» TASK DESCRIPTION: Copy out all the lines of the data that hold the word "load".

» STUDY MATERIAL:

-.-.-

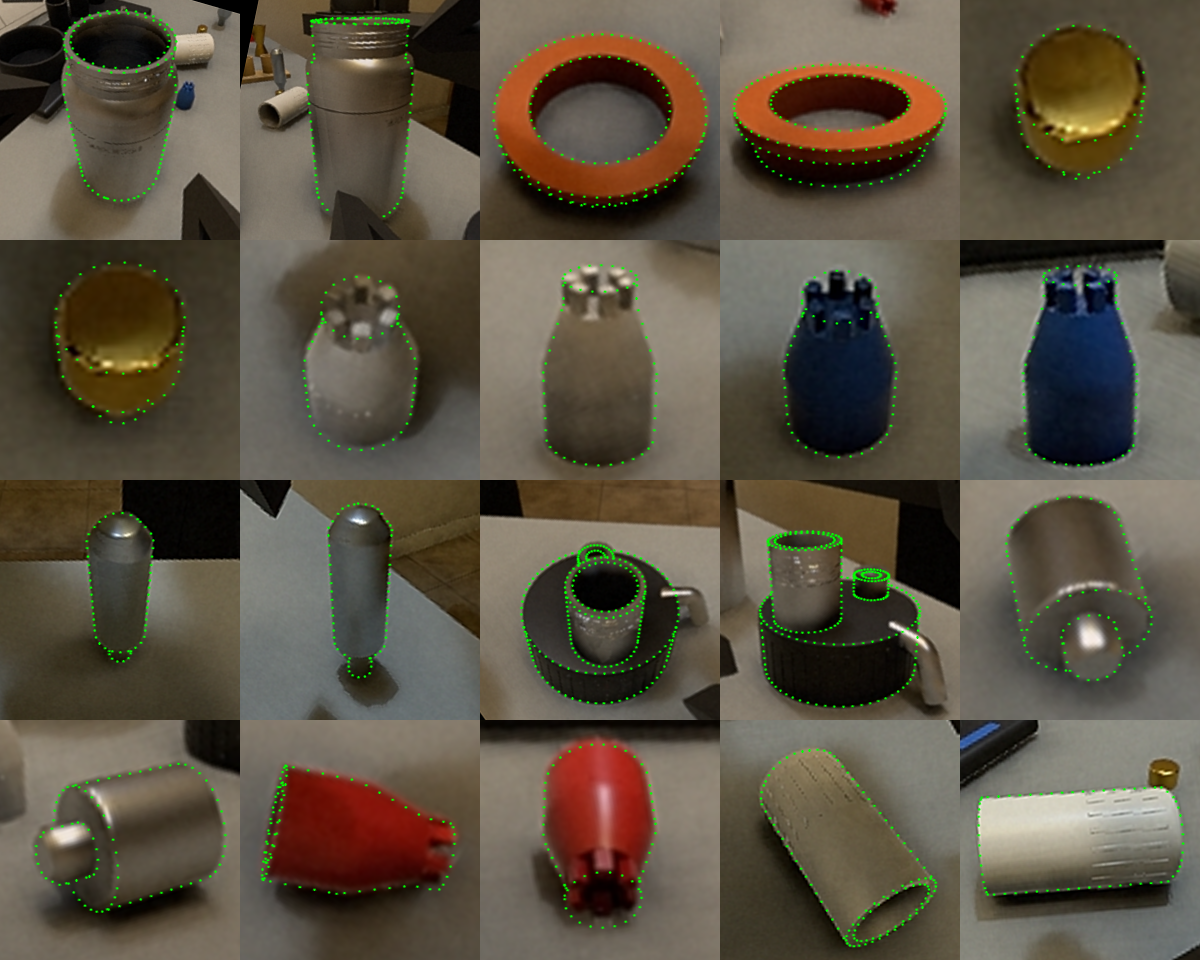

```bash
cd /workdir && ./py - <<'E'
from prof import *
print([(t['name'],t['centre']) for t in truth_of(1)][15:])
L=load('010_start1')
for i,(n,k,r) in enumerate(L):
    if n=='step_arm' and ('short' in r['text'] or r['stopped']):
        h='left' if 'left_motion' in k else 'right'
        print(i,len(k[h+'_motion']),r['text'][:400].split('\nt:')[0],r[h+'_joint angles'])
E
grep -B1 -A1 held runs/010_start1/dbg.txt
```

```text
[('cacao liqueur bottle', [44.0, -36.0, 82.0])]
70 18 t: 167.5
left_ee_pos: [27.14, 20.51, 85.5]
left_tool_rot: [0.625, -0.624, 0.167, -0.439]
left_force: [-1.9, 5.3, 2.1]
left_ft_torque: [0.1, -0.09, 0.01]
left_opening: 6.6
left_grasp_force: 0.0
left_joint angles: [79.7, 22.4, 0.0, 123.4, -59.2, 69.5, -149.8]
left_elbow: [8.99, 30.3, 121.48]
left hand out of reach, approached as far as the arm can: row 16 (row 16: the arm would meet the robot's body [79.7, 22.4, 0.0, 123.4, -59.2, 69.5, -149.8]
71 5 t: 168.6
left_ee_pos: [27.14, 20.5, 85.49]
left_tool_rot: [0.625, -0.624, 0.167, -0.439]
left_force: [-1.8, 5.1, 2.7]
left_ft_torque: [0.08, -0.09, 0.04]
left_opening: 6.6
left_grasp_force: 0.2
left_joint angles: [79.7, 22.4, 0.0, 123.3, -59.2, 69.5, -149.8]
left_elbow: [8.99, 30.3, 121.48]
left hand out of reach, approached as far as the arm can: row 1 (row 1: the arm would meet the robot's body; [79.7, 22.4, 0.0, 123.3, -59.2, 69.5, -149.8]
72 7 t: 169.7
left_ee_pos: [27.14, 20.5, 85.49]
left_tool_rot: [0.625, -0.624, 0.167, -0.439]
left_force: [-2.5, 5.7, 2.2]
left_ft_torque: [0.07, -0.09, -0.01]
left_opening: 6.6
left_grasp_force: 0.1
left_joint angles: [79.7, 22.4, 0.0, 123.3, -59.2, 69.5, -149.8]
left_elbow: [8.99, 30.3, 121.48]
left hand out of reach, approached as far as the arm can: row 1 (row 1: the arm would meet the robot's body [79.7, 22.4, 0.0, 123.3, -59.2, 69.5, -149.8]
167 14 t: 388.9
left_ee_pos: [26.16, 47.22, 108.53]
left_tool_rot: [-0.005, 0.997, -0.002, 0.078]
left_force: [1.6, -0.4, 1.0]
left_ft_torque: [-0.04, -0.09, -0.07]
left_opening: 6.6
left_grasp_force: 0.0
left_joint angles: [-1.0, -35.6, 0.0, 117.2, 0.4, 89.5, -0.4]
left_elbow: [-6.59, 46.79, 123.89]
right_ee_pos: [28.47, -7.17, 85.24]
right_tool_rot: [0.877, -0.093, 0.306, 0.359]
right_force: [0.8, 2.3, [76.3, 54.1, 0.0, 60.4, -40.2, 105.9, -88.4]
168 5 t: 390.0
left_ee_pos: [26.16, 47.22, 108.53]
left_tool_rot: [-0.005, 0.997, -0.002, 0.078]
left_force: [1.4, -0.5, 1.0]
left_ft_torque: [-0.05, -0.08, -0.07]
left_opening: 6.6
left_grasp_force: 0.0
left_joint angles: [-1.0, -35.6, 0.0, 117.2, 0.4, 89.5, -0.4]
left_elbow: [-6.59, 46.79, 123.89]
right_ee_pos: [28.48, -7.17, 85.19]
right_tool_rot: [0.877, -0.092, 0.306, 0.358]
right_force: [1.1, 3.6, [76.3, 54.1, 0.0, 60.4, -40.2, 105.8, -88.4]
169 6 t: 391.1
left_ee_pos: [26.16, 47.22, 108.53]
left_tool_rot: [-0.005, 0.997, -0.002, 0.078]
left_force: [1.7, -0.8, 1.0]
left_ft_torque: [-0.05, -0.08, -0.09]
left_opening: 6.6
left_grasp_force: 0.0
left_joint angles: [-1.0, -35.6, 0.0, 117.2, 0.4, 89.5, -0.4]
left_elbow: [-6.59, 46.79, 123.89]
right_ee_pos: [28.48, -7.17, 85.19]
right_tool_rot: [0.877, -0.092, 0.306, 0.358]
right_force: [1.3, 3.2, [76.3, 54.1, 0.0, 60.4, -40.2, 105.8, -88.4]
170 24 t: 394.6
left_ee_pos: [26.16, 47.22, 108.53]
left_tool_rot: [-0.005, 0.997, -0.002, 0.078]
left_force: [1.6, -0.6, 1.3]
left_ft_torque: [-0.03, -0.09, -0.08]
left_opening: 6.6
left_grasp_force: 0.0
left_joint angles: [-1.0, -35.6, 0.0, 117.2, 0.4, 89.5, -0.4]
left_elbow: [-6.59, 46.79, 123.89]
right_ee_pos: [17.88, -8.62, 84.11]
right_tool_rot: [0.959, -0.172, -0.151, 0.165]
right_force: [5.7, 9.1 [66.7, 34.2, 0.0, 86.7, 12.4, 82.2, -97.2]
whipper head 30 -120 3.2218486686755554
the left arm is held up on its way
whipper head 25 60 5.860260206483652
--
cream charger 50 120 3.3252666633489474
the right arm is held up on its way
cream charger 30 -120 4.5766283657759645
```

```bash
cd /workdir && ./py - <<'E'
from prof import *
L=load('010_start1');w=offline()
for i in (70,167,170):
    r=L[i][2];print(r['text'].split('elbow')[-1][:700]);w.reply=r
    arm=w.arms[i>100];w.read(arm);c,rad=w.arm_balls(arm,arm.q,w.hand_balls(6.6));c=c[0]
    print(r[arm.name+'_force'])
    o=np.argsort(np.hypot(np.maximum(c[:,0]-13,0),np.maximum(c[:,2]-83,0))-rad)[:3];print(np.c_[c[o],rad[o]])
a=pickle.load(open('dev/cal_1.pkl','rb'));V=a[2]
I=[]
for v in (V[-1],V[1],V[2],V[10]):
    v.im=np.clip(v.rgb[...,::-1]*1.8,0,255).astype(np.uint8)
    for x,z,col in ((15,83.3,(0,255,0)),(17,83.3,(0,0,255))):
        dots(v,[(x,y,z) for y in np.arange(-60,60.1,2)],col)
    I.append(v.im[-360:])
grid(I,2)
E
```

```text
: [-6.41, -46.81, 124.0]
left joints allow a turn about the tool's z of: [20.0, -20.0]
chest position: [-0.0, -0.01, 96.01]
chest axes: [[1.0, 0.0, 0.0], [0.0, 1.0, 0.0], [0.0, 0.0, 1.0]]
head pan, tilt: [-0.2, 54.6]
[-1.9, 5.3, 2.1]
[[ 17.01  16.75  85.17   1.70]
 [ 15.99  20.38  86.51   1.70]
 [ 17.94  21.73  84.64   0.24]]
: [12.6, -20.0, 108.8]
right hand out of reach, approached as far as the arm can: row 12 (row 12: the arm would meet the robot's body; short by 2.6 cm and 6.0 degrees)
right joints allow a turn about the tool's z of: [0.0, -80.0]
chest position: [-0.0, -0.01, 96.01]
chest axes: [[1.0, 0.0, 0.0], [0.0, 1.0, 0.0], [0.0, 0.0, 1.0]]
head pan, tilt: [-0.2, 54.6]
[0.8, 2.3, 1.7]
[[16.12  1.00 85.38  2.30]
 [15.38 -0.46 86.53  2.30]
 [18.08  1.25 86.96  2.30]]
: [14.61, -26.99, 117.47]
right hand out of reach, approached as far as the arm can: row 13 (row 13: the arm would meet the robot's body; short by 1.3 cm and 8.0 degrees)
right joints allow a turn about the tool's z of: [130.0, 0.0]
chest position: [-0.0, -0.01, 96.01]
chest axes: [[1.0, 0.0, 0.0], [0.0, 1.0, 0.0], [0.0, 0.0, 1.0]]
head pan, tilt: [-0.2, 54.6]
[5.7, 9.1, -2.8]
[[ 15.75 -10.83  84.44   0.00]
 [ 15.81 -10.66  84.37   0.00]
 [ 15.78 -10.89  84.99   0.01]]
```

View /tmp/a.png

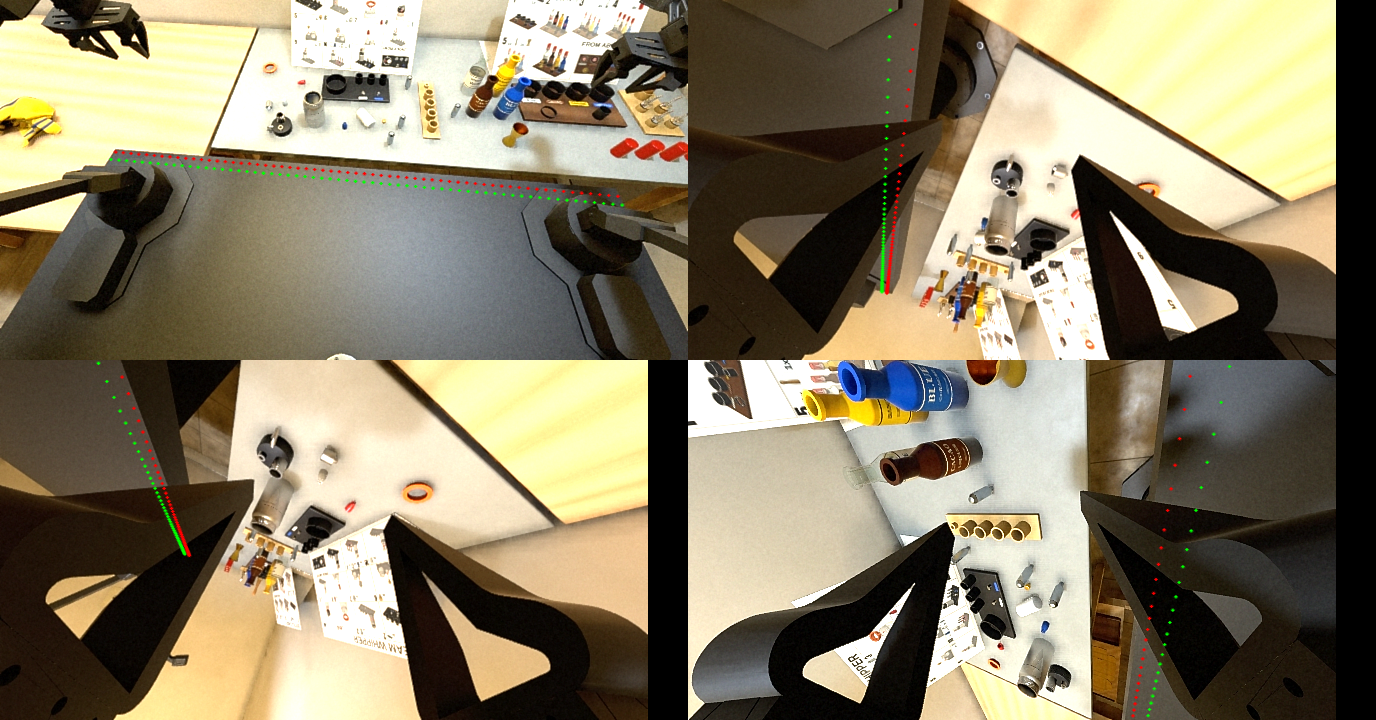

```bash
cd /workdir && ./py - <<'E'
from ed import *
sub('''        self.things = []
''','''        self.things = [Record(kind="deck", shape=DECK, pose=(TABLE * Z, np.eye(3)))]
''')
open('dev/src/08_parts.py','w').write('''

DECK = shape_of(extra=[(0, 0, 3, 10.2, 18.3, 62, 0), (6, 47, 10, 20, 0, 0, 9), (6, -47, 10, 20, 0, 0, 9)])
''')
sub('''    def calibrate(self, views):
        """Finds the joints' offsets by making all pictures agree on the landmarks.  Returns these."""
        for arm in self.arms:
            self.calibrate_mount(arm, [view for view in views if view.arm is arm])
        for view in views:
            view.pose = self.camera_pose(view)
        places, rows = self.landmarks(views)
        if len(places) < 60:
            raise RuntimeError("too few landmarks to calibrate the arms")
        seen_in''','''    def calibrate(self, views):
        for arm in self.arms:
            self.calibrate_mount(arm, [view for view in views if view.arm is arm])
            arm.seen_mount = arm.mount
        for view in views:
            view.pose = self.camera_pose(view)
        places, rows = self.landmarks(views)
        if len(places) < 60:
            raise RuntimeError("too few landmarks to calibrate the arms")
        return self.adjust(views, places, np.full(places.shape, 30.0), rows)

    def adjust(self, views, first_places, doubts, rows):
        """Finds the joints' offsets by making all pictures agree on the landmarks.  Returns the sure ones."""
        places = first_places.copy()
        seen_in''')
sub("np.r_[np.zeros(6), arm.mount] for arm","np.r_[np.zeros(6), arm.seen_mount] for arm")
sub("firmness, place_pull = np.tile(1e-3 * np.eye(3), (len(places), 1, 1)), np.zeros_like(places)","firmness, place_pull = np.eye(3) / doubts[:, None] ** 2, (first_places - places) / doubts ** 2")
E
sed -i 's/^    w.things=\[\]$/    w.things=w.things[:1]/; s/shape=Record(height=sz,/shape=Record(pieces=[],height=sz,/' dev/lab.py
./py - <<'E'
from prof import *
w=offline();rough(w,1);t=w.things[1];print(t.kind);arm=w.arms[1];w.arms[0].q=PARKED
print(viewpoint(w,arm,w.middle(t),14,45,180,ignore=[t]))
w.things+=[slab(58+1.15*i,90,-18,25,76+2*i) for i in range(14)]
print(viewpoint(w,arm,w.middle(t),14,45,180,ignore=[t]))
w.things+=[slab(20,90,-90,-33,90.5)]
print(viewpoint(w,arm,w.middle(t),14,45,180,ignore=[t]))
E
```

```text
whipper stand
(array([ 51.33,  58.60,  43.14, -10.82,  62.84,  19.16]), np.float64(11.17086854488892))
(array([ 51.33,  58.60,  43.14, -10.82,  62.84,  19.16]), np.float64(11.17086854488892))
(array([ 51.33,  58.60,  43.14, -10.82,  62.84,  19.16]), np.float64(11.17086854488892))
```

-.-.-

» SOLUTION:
L=load('010_start1')
L=load('010_start1');w=offline()
a=pickle.load(open('dev/cal_1.pkl','rb'));V=a[2]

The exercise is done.